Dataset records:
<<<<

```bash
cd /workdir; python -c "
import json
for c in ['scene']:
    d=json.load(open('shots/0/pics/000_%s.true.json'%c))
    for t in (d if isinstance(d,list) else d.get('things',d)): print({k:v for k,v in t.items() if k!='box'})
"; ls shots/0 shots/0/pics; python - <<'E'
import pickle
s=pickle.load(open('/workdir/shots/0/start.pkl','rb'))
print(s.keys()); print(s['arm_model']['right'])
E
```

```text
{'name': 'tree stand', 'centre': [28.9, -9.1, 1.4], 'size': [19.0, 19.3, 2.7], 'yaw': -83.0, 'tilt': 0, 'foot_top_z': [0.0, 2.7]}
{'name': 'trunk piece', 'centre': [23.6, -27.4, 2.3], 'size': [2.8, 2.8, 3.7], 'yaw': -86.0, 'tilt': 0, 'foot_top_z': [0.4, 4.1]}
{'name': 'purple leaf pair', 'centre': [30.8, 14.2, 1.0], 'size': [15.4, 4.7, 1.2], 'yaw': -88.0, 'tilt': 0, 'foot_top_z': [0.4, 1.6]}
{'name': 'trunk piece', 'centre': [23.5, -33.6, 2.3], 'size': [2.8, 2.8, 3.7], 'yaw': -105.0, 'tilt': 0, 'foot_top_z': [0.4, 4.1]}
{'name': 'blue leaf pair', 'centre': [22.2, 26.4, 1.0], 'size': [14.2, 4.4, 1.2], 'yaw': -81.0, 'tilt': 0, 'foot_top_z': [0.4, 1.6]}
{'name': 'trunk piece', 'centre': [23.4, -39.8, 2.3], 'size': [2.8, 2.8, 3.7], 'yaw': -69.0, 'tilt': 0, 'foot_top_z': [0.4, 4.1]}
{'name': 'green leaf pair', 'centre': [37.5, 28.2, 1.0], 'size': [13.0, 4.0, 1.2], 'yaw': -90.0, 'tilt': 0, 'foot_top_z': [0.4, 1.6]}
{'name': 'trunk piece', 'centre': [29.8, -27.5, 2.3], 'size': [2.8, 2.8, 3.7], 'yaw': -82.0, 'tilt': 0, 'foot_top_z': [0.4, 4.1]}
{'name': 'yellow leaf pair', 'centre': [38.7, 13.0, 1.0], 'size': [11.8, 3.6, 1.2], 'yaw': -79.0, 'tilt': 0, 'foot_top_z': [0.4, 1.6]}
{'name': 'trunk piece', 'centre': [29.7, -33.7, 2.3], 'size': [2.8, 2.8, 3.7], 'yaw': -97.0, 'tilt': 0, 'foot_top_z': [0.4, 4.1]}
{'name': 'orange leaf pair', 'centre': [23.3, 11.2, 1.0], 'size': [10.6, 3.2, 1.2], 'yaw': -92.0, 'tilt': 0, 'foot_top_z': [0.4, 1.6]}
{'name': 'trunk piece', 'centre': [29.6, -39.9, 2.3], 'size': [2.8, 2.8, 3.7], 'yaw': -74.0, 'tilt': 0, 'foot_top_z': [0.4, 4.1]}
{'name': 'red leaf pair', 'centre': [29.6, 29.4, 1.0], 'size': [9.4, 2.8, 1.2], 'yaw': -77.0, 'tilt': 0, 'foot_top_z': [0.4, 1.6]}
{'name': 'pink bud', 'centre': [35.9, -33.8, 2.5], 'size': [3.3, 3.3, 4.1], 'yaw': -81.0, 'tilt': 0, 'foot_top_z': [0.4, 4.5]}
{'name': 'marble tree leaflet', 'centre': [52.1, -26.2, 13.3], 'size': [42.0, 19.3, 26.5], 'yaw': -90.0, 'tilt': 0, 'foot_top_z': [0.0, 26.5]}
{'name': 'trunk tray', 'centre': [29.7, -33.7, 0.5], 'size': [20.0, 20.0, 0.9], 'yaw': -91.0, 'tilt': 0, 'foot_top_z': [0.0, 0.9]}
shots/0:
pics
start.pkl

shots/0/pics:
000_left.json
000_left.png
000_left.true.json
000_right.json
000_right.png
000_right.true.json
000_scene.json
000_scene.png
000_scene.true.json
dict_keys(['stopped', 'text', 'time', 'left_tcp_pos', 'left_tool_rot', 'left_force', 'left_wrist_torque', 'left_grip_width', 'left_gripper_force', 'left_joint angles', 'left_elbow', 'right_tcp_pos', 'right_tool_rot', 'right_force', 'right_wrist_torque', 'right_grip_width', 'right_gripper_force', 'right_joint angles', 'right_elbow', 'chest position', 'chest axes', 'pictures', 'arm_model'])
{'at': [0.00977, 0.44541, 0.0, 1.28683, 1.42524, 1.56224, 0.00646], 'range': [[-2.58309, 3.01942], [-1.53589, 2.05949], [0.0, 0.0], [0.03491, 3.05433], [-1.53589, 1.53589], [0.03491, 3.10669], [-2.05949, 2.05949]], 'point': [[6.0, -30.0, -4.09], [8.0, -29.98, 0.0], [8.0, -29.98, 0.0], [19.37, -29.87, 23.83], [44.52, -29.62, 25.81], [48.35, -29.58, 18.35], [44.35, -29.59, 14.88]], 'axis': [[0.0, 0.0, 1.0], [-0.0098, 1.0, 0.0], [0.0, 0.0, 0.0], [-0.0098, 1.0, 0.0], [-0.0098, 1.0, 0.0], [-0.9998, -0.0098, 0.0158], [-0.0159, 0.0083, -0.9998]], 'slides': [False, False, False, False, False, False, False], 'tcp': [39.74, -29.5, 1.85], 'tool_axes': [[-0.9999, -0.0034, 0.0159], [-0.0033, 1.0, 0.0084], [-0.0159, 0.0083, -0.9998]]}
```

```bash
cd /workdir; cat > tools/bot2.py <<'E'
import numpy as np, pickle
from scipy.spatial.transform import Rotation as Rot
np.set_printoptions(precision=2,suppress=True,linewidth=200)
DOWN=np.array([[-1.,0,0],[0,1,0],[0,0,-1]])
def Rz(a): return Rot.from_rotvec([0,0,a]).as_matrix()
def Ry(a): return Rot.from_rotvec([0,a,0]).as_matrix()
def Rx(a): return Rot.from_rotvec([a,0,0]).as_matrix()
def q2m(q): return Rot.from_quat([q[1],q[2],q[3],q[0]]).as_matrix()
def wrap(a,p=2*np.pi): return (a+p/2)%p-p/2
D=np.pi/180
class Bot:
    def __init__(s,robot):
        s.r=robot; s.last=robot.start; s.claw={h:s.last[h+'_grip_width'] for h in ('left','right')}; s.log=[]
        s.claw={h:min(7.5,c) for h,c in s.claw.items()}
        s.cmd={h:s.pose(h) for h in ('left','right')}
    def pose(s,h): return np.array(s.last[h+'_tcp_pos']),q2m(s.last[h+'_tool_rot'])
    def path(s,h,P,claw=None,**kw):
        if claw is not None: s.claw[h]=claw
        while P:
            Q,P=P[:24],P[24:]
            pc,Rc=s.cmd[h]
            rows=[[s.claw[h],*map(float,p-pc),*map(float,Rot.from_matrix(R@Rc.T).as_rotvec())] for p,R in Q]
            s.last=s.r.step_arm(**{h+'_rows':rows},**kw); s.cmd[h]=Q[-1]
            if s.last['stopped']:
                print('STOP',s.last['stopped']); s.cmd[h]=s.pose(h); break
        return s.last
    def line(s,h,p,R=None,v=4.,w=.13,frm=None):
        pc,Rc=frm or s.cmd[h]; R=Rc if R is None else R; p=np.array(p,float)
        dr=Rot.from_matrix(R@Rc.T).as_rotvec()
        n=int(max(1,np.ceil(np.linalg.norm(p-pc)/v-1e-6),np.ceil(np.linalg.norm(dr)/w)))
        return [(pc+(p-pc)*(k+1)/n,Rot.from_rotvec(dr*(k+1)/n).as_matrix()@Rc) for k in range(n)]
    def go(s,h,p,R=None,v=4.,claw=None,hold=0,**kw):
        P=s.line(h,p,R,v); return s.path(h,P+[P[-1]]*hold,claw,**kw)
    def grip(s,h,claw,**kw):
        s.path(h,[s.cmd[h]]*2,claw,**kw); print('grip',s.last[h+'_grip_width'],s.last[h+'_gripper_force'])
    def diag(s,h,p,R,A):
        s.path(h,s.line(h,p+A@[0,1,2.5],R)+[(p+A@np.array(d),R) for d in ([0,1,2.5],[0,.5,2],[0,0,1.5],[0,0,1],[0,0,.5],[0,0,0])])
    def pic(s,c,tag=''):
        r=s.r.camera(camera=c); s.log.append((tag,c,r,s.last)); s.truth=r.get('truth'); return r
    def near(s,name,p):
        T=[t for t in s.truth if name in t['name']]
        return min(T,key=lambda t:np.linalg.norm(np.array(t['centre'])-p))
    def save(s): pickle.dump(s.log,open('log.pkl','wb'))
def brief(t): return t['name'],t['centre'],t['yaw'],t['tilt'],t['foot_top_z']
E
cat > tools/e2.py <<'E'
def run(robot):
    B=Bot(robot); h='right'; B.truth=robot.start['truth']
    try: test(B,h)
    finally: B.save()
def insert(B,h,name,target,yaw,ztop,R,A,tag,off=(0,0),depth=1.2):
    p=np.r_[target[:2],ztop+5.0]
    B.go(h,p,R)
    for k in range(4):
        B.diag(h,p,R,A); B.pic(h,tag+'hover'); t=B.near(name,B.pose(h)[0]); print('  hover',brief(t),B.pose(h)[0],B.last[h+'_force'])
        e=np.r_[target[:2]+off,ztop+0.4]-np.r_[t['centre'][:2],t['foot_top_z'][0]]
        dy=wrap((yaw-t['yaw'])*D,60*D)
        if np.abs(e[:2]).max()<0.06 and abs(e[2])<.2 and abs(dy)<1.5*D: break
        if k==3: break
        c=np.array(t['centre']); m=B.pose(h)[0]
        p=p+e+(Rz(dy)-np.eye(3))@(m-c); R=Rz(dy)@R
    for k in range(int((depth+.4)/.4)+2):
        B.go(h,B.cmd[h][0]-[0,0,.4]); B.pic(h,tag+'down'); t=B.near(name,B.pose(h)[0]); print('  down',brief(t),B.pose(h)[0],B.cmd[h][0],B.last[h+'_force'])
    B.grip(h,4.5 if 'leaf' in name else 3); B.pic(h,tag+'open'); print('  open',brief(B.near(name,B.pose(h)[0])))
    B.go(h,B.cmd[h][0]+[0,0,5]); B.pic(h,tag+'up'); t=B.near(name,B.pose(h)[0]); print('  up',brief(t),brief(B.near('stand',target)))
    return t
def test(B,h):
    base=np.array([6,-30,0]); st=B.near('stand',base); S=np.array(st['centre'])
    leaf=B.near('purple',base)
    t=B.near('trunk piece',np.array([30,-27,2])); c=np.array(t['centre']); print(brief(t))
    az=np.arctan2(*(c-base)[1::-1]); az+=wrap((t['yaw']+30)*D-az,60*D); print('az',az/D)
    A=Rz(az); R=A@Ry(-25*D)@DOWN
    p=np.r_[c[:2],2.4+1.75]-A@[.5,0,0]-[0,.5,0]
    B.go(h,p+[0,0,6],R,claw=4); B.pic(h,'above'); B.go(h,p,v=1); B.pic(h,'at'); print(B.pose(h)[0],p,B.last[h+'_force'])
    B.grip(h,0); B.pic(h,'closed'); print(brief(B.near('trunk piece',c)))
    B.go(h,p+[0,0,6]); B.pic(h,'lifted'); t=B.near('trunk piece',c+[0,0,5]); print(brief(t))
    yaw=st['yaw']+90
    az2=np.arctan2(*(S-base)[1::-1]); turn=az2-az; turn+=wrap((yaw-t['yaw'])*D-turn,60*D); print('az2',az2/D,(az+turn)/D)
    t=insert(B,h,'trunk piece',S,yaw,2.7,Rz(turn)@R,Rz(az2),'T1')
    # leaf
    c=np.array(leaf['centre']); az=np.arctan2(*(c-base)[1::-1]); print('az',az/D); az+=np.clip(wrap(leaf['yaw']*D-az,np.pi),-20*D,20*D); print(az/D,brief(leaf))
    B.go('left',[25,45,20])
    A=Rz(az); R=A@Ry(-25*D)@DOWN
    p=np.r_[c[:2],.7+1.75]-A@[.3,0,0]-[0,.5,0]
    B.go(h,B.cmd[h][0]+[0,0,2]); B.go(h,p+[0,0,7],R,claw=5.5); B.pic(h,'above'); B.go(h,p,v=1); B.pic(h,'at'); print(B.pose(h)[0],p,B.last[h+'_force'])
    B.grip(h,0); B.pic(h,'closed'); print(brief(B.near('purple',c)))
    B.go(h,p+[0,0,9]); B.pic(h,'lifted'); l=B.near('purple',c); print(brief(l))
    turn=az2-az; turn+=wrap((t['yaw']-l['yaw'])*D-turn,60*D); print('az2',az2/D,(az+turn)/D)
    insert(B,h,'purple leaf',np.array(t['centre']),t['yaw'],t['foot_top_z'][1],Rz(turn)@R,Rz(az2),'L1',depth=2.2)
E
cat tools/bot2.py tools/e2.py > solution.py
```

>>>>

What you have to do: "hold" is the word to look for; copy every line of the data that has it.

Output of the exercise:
    def go(s,h,p,R=None,v=4.,claw=None,hold=0,**kw):
        P=s.line(h,p,R,v); return s.path(h,P+[P[-1]]*hold,claw,**kw)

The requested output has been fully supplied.